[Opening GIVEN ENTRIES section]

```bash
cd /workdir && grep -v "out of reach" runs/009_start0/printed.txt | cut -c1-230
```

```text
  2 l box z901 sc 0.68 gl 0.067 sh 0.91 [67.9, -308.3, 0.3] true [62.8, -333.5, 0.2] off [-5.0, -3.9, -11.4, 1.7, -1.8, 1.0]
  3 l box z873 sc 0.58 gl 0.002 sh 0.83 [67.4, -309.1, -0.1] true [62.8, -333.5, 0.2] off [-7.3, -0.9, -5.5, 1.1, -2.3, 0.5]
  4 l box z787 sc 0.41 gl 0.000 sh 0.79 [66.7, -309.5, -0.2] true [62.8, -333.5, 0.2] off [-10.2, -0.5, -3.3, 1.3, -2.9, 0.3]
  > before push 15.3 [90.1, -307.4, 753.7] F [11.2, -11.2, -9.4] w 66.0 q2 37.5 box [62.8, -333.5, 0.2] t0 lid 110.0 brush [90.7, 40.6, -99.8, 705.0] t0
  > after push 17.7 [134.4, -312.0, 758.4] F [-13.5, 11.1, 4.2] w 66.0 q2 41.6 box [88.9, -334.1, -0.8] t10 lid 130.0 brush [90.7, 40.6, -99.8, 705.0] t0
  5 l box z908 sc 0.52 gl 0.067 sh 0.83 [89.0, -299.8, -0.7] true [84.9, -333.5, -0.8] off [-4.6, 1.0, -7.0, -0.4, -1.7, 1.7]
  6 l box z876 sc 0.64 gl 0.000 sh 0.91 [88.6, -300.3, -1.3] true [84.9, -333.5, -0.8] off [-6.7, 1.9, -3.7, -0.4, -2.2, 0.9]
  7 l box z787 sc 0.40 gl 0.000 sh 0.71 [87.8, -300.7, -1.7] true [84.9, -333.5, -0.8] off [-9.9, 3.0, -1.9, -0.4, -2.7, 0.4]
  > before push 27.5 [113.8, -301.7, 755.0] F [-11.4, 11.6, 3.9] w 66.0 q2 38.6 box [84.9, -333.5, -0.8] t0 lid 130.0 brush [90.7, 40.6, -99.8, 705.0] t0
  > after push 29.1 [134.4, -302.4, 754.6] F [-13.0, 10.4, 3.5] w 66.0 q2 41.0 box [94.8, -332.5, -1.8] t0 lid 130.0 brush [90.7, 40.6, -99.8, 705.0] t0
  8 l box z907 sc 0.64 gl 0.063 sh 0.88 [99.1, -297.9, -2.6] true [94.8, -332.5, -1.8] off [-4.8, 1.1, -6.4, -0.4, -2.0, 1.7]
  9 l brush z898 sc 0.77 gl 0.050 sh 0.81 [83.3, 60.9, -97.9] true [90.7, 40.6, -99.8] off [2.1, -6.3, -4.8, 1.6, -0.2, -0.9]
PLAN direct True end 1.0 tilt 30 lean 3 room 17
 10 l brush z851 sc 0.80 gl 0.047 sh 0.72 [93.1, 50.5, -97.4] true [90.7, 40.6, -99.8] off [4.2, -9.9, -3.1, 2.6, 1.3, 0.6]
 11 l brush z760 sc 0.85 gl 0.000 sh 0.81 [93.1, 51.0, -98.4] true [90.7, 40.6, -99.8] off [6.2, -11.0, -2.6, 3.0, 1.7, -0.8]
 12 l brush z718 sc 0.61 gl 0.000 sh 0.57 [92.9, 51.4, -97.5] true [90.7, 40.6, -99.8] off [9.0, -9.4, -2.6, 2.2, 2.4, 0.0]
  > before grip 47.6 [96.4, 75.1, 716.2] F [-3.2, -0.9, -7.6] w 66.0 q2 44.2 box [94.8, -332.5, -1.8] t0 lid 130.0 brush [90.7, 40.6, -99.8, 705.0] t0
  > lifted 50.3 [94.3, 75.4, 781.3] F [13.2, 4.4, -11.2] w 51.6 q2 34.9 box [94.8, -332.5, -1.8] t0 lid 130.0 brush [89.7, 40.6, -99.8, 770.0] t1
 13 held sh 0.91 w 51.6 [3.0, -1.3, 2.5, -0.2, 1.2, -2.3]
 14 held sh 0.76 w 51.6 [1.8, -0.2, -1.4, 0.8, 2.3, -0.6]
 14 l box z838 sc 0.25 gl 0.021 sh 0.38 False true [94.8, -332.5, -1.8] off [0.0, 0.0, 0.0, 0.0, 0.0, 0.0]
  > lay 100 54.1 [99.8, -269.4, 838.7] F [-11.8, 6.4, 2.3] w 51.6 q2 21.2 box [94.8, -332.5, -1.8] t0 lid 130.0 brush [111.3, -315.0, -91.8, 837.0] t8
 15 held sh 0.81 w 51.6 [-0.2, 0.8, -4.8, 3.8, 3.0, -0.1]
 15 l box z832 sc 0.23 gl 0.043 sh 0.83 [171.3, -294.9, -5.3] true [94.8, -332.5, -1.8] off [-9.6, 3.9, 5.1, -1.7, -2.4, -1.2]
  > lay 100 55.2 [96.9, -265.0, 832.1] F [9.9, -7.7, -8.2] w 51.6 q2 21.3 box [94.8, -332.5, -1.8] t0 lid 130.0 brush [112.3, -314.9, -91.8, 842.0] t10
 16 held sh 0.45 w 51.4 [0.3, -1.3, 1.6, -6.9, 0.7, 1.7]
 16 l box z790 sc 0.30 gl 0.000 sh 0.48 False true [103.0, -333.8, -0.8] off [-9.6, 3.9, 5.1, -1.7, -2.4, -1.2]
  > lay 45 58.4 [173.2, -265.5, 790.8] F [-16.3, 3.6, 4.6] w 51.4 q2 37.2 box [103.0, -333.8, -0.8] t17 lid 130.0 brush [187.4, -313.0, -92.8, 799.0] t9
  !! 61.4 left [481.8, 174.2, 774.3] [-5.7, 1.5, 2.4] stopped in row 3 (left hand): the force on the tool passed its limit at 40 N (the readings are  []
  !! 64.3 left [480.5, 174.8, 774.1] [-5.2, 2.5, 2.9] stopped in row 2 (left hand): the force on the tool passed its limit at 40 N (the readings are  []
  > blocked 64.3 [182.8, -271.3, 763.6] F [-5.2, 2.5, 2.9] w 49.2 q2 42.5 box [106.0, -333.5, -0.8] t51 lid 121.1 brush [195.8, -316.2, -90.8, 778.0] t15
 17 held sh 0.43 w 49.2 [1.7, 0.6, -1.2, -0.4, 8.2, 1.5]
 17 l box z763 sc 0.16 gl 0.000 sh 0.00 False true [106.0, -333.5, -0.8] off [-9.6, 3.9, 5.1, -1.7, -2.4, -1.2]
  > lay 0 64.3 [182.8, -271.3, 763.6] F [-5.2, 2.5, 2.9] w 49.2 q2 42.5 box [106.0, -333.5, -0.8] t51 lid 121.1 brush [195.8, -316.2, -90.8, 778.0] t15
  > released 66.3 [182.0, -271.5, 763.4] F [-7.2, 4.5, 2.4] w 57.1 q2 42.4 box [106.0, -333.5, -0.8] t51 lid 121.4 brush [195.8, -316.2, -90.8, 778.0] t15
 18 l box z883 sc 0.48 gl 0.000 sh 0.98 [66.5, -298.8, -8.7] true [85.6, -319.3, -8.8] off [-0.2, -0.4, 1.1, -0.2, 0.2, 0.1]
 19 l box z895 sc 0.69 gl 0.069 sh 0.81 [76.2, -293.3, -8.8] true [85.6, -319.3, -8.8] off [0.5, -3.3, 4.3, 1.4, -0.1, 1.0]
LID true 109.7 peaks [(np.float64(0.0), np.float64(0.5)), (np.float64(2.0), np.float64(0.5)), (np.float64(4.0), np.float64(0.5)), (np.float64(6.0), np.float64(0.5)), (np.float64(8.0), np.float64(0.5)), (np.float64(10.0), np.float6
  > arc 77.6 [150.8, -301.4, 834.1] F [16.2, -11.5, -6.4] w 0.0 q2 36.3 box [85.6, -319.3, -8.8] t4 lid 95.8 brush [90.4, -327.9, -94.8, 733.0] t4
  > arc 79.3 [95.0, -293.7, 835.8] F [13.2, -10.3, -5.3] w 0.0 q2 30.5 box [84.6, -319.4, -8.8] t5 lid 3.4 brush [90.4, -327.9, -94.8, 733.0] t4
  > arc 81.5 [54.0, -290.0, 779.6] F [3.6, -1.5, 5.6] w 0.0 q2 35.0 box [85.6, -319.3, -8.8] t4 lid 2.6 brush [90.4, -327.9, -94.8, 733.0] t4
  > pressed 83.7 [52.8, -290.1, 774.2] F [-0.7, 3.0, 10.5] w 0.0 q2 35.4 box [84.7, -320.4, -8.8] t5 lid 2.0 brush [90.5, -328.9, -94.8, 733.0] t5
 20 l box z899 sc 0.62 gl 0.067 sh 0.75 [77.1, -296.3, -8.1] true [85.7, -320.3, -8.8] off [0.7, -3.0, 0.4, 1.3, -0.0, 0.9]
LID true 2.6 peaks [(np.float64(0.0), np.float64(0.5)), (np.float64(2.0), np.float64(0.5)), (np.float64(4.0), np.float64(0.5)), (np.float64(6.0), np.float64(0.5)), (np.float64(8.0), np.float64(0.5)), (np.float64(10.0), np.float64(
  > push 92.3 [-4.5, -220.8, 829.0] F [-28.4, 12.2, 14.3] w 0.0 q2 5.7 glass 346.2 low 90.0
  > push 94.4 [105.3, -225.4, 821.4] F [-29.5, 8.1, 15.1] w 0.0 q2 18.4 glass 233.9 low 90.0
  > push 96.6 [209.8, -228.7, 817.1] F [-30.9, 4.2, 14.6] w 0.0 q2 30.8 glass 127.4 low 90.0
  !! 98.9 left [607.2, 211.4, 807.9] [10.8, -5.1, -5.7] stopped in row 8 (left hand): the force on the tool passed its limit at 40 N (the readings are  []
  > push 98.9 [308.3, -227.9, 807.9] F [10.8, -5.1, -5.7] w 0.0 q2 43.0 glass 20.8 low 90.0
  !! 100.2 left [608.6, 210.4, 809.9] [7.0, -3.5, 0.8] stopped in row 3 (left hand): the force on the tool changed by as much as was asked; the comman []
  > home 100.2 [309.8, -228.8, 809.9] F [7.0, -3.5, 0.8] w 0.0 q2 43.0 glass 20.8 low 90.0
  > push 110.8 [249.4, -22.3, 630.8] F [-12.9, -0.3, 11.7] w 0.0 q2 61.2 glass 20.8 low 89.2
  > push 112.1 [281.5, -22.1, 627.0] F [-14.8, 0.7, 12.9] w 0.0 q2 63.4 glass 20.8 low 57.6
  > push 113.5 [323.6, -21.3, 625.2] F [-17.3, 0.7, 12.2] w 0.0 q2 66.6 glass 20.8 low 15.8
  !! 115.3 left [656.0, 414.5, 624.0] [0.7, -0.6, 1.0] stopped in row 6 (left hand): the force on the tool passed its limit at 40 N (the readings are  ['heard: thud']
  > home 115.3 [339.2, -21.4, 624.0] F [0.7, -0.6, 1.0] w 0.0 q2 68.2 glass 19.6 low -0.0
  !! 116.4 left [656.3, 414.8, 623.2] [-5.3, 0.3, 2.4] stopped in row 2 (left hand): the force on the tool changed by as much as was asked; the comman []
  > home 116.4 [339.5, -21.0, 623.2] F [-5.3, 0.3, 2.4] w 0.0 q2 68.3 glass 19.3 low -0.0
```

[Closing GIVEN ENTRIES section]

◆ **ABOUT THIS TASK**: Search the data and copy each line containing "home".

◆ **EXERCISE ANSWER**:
  > home 100.2 [309.8, -228.8, 809.9] F [7.0, -3.5, 0.8] w 0.0 q2 43.0 glass 20.8 low 90.0
  > home 115.3 [339.2, -21.4, 624.0] F [0.7, -0.6, 1.0] w 0.0 q2 68.2 glass 19.6 low -0.0
  > home 116.4 [339.5, -21.0, 623.2] F [-5.3, 0.3, 2.4] w 0.0 q2 68.3 glass 19.3 low -0.0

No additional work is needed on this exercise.